L’établissement scolaire est ouvert par un décret du 30 mai 1914. Son nom lui avait été donné l’année précédente, sur proposition de la municipalité, par un décret du 23 novembre 1913 : « Le lycée de garçons de Neuilly prendra le nom de lycée Pasteur ». Dans un courrier du 7 juillet, le ministre de l’Instruction publique informe le maire de Neuilly de l’entrée en fonction du proviseur, de l’économe et d’un commis aux écritures, à compter du 16, et le prie de les installer dans l’aile Perronet, en attendant que les appartements et cabinets du pavillon central soient prêts à les accueillir. Dans la journée du 17, après la prise de fonction de son premier proviseur — Alphonse Fleureau —, le lycée reçoit la visite d’un journaliste du Petit Parisien.

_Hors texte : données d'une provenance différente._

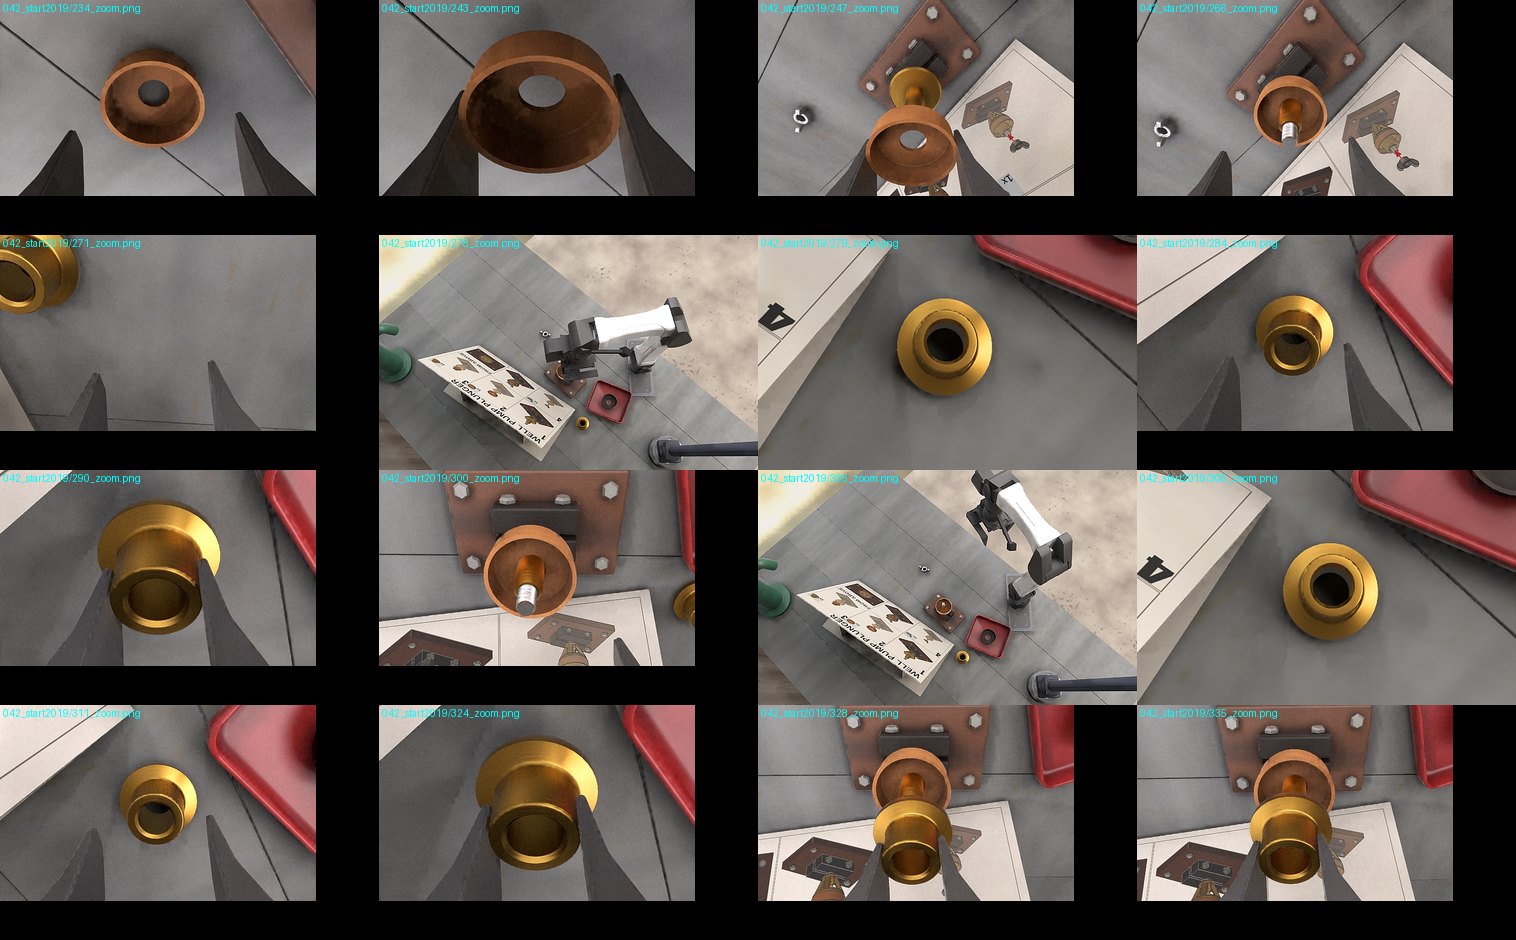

Publié dans l’édition du lendemain, sous le titre « On a achevé d’édifier à Neuilly-sur-Seine un lycée de garçons », son compte rendu annonce l’inauguration de l’établissement en octobre, loue la modernité du bâtiment et ajoute : « Jamais, sans doute, dans notre pays, on n’a témoigné autant de sollicitude éclairée aux jeunes générations qui, demain, constitueront les forces vives de la nation, formeront les réserves sur lesquelles elle pourra compter. » Le voyage par voie de mer du président de la République en Russie fait l’objet le même jour d’un article intitulé : « Tout va bien à bord ».